Implications on how knowledge about the brain might be implemented at school and help students to learn
The functioning of the brain is rarely integrated into school curricula and taught from kindergarten to secondary school (Marshall and Comalli, 2012). In France the teaching of the nervous system begins late, i.e., at the age of 12. To compensate for this situation, children implicitly acquire information about the brain through different sources (social environment, exposure to scientific knowledge, media) which could lead them to build an incomplete or erroneous mental representation of the brain, and this seems to reflect our findings. These elements converge toward the idea that it is necessary to instruct children about an organ that they “cannot see” (Society for Neuroscience, 2008; Carew and Magsamen, 2010).
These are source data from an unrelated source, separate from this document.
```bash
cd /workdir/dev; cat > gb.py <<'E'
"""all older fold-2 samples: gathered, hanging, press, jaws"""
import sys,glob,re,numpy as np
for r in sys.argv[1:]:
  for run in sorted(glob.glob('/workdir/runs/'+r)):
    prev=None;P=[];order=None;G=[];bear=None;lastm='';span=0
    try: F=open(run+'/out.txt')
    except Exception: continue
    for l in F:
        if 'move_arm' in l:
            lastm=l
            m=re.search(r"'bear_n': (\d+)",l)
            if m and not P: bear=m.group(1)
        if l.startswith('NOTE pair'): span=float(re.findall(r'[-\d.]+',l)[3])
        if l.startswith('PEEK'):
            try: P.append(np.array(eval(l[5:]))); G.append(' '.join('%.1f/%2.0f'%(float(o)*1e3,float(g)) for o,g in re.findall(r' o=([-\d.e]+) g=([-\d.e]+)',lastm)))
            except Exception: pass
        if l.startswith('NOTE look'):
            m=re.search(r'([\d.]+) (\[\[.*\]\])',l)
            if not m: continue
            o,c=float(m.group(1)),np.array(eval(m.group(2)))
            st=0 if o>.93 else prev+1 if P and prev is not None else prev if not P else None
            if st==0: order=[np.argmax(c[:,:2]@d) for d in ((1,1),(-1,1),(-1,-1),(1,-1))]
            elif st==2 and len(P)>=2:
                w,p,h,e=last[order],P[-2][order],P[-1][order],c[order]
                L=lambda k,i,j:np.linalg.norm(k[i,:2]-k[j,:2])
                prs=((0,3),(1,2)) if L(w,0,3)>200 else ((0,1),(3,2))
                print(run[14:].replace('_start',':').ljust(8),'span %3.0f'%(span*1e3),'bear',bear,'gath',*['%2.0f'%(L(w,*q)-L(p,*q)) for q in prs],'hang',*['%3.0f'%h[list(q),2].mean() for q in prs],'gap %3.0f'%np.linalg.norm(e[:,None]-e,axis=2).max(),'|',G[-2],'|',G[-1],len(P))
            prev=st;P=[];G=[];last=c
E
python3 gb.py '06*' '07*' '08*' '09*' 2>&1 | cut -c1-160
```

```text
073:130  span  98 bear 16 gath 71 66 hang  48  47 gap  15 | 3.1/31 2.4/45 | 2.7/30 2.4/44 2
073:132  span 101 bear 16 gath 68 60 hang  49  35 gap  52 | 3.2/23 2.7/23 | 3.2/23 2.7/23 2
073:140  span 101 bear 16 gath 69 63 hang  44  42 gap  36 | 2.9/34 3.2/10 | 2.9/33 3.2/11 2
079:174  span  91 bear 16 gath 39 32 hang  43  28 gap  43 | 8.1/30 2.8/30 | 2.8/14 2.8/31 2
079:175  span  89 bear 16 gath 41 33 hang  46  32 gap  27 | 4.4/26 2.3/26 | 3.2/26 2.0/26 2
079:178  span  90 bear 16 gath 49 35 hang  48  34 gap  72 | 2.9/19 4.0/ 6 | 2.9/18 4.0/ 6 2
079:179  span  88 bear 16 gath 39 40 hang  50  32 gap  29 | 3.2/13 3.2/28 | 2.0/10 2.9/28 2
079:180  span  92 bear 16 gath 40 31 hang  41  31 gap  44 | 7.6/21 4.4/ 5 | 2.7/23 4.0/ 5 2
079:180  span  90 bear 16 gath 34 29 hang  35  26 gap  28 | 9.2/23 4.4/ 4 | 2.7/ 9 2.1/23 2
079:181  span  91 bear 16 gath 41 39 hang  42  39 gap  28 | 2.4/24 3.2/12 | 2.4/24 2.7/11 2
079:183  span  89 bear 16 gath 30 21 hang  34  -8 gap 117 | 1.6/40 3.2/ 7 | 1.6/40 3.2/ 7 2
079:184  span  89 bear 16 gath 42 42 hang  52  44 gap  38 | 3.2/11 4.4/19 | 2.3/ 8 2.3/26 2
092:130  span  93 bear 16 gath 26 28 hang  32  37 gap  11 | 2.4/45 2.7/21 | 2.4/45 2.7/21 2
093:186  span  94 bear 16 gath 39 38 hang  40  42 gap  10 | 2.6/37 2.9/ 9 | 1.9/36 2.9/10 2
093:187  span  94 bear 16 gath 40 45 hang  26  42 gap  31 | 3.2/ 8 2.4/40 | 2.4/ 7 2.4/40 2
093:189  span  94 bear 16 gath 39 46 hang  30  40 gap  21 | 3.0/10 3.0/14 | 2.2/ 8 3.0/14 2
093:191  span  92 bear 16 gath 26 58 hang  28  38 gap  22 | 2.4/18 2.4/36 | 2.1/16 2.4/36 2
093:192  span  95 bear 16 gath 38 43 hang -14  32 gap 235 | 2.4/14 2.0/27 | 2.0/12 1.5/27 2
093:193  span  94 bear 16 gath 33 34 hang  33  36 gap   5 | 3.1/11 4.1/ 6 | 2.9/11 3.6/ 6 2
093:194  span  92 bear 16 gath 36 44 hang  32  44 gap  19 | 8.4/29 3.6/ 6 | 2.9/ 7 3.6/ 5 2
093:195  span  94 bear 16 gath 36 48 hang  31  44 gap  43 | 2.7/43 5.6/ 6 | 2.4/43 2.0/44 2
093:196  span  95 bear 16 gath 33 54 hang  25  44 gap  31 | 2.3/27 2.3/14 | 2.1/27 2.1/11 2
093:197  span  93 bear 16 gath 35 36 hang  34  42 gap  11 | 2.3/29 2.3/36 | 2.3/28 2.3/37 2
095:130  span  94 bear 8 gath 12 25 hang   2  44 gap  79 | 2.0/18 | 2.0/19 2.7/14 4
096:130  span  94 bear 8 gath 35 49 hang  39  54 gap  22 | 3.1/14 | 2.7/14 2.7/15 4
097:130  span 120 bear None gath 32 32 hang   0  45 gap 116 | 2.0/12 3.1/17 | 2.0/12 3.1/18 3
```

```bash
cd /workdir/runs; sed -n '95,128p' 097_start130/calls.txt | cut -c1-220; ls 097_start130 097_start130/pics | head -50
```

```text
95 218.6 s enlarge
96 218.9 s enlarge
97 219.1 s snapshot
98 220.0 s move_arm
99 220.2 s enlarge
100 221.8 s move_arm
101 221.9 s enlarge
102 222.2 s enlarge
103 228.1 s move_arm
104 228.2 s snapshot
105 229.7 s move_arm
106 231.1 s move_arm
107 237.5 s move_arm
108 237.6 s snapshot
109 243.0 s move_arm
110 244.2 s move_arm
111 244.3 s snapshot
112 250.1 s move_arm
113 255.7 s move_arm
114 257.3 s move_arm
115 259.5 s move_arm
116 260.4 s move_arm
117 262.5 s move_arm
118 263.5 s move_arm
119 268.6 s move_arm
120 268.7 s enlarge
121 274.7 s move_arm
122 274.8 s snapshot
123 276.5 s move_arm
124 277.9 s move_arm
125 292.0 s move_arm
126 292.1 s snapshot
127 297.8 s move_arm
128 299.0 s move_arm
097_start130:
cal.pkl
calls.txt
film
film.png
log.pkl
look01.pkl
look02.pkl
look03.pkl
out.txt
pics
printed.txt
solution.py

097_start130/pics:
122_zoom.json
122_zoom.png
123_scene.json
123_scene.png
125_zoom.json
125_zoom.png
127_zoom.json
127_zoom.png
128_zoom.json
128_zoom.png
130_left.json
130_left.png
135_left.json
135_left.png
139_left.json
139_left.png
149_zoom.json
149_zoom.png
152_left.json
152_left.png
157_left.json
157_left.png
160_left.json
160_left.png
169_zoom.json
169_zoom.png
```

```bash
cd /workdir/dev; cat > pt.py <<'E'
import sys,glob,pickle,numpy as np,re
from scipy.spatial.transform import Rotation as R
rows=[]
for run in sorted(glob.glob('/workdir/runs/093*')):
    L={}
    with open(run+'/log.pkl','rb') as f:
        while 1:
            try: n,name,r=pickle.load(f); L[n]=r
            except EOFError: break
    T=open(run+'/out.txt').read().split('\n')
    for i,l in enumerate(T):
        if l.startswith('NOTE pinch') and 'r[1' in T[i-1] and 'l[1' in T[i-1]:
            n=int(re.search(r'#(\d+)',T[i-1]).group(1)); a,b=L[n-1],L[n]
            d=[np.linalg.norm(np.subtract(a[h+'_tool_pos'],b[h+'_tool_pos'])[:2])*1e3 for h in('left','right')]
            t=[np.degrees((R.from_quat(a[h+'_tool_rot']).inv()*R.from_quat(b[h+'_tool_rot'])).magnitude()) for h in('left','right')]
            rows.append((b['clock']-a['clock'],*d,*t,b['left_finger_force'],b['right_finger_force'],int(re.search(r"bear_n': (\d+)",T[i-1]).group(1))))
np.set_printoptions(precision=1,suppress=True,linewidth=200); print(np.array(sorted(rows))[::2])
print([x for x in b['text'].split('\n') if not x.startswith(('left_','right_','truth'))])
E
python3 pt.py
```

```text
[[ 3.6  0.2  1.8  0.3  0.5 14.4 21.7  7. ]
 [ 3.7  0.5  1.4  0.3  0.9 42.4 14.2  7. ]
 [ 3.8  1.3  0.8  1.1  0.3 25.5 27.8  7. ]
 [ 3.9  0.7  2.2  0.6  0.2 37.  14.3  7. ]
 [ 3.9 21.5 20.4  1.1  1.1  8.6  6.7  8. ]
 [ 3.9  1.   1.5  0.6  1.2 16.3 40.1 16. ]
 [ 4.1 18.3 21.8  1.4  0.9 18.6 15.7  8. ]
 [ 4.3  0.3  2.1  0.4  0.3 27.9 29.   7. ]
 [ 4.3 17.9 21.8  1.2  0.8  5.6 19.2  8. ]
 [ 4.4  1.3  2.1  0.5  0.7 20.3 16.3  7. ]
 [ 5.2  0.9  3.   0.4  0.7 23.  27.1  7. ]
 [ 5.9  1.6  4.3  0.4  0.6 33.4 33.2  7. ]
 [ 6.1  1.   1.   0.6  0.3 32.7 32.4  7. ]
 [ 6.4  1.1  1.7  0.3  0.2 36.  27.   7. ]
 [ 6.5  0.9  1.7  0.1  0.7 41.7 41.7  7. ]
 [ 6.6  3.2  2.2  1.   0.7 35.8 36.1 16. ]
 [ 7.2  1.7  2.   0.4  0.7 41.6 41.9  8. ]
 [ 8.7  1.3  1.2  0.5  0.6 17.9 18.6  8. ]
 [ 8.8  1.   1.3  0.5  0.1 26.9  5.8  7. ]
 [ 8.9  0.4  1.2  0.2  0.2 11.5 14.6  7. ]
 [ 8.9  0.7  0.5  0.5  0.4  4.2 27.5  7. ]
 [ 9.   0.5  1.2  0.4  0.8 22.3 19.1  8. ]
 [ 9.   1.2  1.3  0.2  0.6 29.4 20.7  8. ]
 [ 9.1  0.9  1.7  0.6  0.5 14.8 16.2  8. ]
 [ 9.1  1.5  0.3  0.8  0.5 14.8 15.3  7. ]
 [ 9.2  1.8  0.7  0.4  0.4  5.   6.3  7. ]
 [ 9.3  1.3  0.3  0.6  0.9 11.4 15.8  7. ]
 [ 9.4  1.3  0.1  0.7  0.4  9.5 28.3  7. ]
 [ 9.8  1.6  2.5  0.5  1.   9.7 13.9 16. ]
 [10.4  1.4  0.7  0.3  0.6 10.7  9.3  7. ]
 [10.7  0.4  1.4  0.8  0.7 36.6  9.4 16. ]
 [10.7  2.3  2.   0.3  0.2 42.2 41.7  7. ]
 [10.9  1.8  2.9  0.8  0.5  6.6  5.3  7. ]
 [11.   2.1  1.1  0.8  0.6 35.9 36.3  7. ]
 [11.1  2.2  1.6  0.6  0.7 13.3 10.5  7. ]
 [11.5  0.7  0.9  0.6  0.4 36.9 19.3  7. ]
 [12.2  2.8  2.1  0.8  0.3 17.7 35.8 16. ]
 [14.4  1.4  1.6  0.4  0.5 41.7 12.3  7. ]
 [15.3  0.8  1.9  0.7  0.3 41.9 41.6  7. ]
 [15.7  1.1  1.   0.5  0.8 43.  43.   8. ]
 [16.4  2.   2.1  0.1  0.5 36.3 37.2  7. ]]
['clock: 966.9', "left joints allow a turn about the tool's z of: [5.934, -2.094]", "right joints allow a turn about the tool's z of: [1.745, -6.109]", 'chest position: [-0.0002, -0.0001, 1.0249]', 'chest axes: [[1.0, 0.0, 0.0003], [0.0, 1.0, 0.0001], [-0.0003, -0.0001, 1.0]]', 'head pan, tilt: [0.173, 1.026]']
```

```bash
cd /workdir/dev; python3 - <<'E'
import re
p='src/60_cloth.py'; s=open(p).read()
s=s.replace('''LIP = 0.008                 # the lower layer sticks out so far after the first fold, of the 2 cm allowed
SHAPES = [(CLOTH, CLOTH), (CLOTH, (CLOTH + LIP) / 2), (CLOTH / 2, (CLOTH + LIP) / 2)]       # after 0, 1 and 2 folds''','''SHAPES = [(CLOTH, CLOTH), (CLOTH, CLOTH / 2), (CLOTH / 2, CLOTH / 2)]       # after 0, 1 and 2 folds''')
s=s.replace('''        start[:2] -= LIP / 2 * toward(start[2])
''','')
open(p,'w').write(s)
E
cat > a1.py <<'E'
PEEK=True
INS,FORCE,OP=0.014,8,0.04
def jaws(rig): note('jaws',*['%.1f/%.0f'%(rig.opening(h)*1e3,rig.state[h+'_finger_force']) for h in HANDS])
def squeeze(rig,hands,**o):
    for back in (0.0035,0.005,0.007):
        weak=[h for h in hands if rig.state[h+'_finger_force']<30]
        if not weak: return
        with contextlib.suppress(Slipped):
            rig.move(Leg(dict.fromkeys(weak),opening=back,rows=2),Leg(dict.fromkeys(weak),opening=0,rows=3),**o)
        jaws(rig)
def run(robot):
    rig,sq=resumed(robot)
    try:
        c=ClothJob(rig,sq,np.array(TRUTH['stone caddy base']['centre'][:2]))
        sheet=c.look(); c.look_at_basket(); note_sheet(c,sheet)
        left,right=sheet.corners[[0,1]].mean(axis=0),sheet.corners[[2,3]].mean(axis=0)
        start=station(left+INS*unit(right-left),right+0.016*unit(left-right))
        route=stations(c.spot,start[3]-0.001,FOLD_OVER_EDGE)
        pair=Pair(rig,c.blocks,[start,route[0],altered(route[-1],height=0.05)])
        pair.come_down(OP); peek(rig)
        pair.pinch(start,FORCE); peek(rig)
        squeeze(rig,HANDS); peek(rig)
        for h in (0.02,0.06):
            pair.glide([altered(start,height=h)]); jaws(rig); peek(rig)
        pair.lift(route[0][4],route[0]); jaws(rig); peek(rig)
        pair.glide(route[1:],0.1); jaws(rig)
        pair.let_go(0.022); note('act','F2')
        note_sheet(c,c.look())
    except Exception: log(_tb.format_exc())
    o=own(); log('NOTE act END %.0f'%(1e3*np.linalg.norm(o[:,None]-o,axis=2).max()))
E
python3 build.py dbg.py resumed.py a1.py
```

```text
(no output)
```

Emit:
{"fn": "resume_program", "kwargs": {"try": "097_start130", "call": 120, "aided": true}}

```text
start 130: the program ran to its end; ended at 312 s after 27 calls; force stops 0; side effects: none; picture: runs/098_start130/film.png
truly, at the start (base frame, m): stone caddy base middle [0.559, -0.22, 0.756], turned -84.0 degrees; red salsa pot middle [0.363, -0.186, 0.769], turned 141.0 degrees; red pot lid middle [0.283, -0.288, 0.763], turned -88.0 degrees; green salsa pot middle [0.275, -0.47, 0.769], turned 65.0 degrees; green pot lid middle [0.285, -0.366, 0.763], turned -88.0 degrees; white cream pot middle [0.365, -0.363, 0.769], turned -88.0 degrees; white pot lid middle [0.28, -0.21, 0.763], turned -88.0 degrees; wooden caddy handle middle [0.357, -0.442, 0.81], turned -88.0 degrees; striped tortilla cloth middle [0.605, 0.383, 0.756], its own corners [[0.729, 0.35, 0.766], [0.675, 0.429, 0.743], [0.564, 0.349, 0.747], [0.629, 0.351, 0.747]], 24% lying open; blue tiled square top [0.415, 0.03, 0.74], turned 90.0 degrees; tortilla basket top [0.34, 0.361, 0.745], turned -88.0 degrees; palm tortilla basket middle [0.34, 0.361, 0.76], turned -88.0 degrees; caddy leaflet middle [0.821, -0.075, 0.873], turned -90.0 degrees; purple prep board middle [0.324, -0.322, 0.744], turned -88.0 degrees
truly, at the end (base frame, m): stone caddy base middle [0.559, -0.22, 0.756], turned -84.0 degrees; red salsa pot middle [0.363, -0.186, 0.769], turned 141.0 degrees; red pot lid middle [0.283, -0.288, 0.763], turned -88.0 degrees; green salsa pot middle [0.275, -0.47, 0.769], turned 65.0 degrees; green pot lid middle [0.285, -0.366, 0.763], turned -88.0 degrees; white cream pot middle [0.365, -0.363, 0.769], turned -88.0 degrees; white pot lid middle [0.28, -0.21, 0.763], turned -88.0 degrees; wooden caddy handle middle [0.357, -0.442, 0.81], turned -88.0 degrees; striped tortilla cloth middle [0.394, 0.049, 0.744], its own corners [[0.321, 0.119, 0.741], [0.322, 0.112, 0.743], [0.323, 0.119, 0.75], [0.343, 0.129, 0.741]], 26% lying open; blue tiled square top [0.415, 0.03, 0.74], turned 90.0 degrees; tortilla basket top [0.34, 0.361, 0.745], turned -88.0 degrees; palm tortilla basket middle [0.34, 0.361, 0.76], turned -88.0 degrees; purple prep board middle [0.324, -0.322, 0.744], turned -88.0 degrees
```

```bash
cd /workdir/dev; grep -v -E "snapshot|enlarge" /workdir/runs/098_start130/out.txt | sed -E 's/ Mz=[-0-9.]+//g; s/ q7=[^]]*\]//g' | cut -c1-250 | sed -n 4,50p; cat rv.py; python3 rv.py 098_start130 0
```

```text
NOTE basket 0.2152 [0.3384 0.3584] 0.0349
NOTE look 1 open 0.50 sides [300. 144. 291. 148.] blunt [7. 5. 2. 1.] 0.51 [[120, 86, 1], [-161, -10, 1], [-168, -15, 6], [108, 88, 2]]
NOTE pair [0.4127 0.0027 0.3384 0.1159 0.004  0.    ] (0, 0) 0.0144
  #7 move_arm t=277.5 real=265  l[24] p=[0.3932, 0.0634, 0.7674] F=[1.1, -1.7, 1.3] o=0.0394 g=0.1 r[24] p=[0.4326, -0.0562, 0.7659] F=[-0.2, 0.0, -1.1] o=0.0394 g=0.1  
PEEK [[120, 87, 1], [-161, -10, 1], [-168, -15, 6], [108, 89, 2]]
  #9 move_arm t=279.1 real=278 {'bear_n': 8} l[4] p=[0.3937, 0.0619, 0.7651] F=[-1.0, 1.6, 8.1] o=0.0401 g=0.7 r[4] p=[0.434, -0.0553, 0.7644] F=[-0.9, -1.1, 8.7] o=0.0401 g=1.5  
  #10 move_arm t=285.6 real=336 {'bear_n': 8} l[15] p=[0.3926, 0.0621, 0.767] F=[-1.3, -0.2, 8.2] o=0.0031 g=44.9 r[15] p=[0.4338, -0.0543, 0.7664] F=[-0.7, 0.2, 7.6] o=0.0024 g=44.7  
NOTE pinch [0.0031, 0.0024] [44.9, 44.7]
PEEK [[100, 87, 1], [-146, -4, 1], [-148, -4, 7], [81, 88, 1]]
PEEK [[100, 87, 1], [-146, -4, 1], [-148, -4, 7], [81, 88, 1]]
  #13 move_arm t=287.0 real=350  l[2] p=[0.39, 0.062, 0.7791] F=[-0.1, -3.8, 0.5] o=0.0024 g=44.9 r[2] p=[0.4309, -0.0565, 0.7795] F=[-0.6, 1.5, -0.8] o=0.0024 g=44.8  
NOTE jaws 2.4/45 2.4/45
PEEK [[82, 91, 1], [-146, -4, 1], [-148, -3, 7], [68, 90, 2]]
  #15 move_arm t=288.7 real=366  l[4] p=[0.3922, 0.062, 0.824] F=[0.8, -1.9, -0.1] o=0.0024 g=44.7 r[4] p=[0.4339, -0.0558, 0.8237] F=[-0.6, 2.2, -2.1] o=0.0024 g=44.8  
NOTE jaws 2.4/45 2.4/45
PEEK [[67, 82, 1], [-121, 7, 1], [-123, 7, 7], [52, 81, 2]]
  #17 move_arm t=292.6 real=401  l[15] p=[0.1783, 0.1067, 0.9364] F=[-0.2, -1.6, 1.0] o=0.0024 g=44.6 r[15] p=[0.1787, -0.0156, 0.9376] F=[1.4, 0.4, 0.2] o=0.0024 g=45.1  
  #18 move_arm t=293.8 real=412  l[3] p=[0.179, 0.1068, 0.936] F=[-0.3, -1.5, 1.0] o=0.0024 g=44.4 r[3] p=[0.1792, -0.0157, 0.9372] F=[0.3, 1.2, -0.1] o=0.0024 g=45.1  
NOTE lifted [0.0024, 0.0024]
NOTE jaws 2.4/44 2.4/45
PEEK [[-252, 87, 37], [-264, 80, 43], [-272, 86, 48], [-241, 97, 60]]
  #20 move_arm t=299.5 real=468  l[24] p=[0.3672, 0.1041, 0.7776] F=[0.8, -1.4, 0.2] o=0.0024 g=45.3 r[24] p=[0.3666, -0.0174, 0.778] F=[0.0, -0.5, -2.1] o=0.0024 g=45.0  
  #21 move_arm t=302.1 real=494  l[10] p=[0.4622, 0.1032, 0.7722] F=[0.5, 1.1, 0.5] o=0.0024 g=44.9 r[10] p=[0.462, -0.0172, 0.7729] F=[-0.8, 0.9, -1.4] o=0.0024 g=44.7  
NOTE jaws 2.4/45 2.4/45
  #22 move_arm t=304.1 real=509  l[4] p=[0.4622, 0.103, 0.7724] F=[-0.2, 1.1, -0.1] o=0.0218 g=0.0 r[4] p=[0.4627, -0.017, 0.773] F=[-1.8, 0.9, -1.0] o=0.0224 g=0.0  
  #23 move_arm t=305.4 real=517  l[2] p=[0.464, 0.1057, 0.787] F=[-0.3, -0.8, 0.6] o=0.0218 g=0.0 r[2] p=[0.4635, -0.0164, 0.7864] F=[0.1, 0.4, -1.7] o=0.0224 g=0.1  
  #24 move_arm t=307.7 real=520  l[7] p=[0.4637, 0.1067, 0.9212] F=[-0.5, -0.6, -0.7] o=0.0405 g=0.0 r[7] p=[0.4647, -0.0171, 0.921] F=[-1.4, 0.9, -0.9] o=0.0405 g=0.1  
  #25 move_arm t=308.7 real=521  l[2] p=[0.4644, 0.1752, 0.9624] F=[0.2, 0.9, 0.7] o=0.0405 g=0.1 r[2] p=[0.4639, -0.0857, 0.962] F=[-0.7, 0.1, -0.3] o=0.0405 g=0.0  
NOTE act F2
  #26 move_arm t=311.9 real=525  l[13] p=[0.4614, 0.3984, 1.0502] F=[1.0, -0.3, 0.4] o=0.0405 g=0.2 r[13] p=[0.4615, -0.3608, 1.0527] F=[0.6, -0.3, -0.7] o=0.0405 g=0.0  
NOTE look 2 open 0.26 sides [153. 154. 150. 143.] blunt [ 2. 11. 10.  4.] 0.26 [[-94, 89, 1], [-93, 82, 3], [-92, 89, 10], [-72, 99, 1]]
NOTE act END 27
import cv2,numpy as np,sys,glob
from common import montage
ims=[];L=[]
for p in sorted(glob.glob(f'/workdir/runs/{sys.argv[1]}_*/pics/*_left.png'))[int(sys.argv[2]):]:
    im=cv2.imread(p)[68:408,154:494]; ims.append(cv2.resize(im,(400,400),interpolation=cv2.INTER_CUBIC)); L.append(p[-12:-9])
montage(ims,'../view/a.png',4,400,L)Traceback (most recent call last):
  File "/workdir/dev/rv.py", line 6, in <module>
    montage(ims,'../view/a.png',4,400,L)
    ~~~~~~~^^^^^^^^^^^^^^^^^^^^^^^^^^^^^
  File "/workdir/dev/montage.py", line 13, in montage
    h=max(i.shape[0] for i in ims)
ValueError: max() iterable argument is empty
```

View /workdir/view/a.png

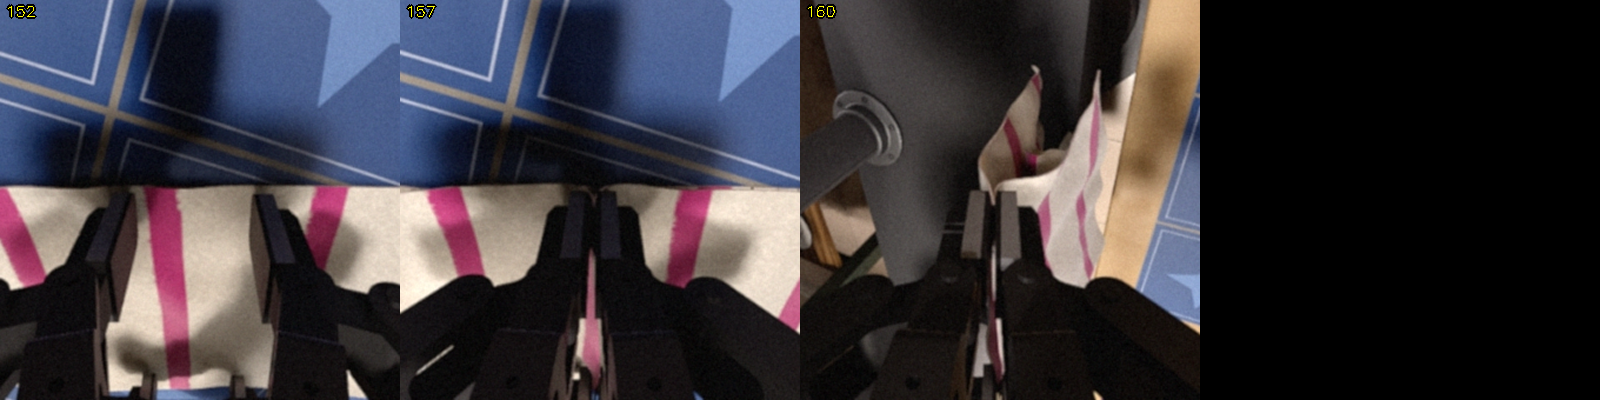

Because the brain is what gives children the ability to learn, it is important to teach them what the brain is, what purpose it serves and how they can use it to learn (Lanoë et al., 2015). One way could be to use brain drawing in the classroom to assess students' knowledge (Rossi et al., 2017). This very simple and easy-to-use tool for teachers could be used as a starting point for teaching the role of the brain in academic learning.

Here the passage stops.